The alert landed minutes after Iran’s Islamic Revolutionary Guards Corps (IRGC) claimed it had targeted a Marshall Islands-flagged oil tanker in the Gulf. posted on Sepah News, the IRGC said: “An oil tanker with the trade name ‘Louise P’ with the flag of the Marshall Islands, one of the assets of the terrorist America, was hit by a drone in the middle of the Persian Gulf. ”

The claim and the UKMTO notice place renewed focus on shipping risk in the Gulf as the war grinds on, even while details of the incident are still under review by maritime authorities.

Immediate reactions: Erdogan presses for dialogue; Lebanon condemns UNIFIL shelling

Turkiye’s President Recep Tayyip Erdogan told UK Prime Minister Keir Starmer in a phone call on March 7, 2026 (ET) that more could be done to create conditions for dialogue on Iran, issued by the Turkish presidency.

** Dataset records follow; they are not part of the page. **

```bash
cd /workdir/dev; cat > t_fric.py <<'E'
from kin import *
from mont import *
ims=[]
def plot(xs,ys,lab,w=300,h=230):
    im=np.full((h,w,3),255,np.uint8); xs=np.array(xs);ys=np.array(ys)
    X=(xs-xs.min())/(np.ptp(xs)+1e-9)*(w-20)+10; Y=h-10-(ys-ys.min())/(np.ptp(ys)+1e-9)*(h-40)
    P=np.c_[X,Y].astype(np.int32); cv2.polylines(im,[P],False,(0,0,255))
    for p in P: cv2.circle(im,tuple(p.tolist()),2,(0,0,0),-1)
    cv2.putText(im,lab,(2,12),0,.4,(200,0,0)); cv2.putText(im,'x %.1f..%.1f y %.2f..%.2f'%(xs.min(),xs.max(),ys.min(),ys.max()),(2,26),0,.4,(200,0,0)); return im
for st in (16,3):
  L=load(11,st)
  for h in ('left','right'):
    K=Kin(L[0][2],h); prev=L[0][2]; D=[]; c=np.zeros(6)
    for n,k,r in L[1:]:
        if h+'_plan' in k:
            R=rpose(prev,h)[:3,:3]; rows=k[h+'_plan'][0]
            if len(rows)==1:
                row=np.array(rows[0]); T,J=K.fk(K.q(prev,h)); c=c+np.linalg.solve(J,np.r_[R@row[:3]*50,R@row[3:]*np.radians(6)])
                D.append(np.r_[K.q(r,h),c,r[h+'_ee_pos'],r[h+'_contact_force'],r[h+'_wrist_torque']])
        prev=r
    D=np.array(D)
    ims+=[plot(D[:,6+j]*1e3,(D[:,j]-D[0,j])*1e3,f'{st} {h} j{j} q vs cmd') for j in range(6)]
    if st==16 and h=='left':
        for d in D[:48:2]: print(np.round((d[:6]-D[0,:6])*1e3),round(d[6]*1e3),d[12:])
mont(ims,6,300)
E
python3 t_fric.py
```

Erdogan said Turkiye’s diplomatic efforts were continuing and that Ankara was closely monitoring developments following attacks on Iran. He also warned that prolonged interventions could cause serious harm to regional and global stability.

Separately, Lebanon’s Ministry of Foreign Affairs condemned the shelling of a UN peacekeeping position in southern Lebanon. The ministry said the headquarters of the Ghanaian battalion serving with the United Nations Interim Force in Lebanon (UNIFIL) in the town of Qouzah was shelled overnight, injuring three peacekeepers. One of the injured was described as critical, and all were transferred to a hospital in Beirut for treatment. The ministry said the circumstances remain under investigation by UNIFIL, while calling the shelling a serious violation of international law.

Quick context

The US-Israeli war against Iran is now in its second week, and public messaging from Washington has been described as chaotic and contradictory. Against that backdrop, Iran has apologised to neighbours for strikes but continues to reject iran surrender in direct terms.

What’s next

Next developments hinge on three tracks: whether Trump moves from warnings to expanded strikes; what UKMTO’s investigation determines about the incident near Jubail; and what UNIFIL concludes about the shelling in Qouzah. For now, the standoff remains acute, and the core political signal from Tehran remains unchanged: iran surrender is not being offered as the war rolls deeper into its second week.